The Strait of Hormuz carries about 20% of the world's oil transportation and is the throat of the Persian Gulf. When the strait is closed, oil prices jump, reflecting market fear of "supply disruptions." Now Iran says it is fully open, and Trump personally confirmed this via tweet—

Oil prices wiped out this week’s gains in a single day, showing how quickly the "risk discount" is disappearing.

Even more significant is this: the U.S. is considering unfreezing about $200 billion of Iranian assets in exchange for concessions on nuclear issues.

Remember what was said a few days ago? Iran had used BTC to collect tolls for passing through the Strait of Hormuz. Looking back now, that seems more like a bargaining chip—Iran used "the strait" as leverage to demand negotiations with the U.S.

Unfreezing $200 billion + restoring passage + restarting nuclear negotiations—

This is a combined strategy. The Trump administration is offering carrots for concessions rather than continuing pressure.
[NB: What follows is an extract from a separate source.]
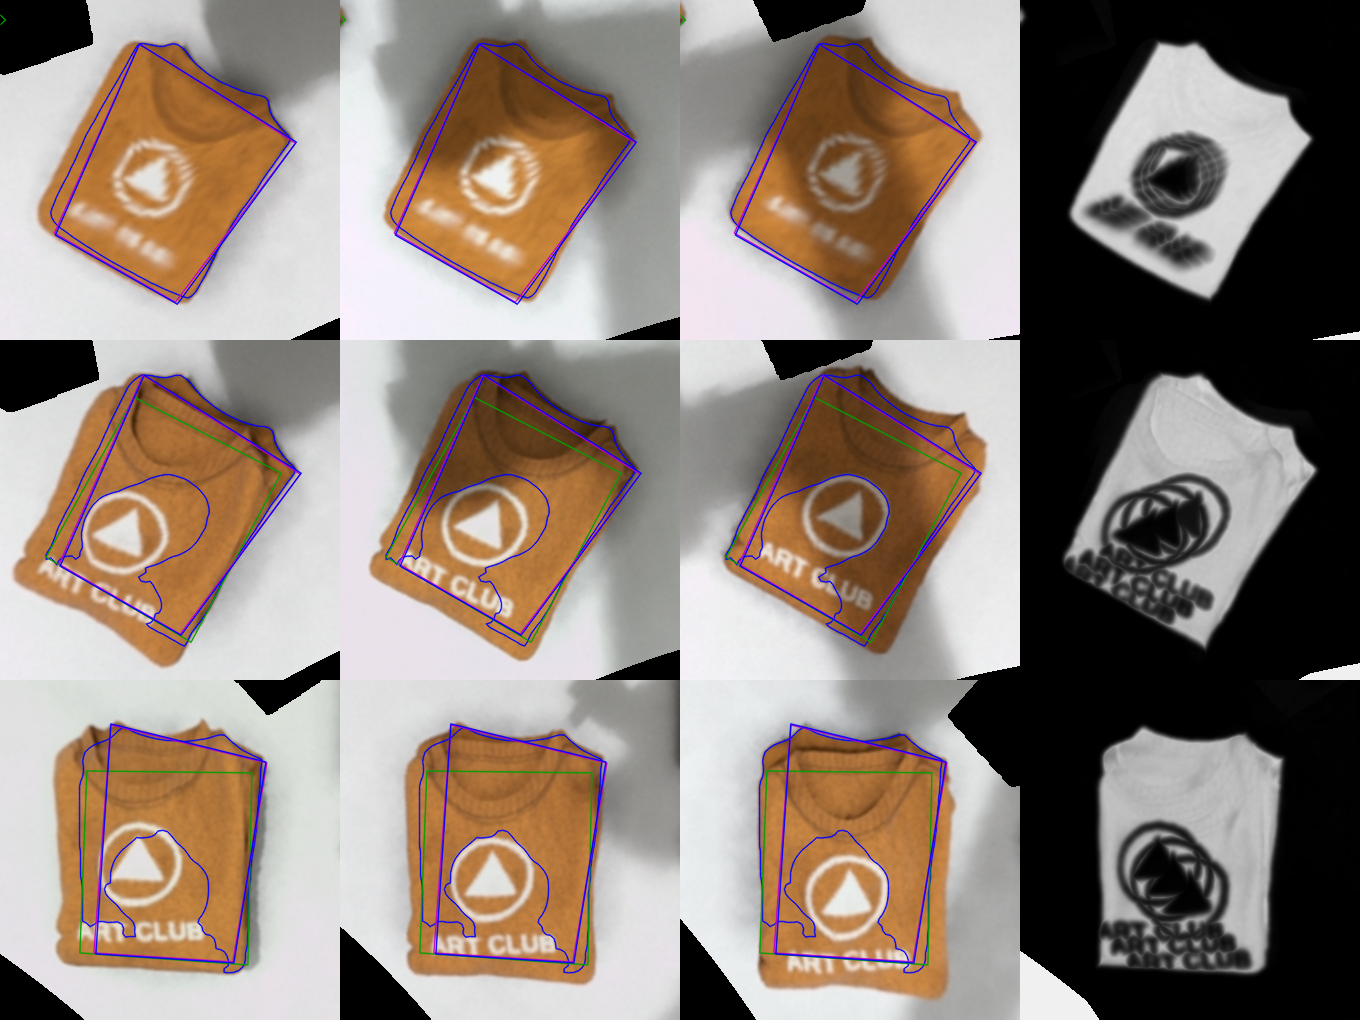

The impact chain on the crypto market:

Oil prices plummet → inflation expectations decline → Fed rate cut expectations rise → liquidity expectations improve → risk assets benefit

Geopolitical risk cools → safe-haven demand decreases → gold comes under pressure → BTC, as a risk asset, instead benefits

But at the same time, falling oil prices weaken the narrative of "cryptocurrency as an anti-inflation tool."

So, BTC’s next move depends on whether the market is trading "expectations of loose liquidity" or "declining risk appetite."

If weekend negotiations bring good news, the first wave of next week’s opening may still follow a "risk-on" logic.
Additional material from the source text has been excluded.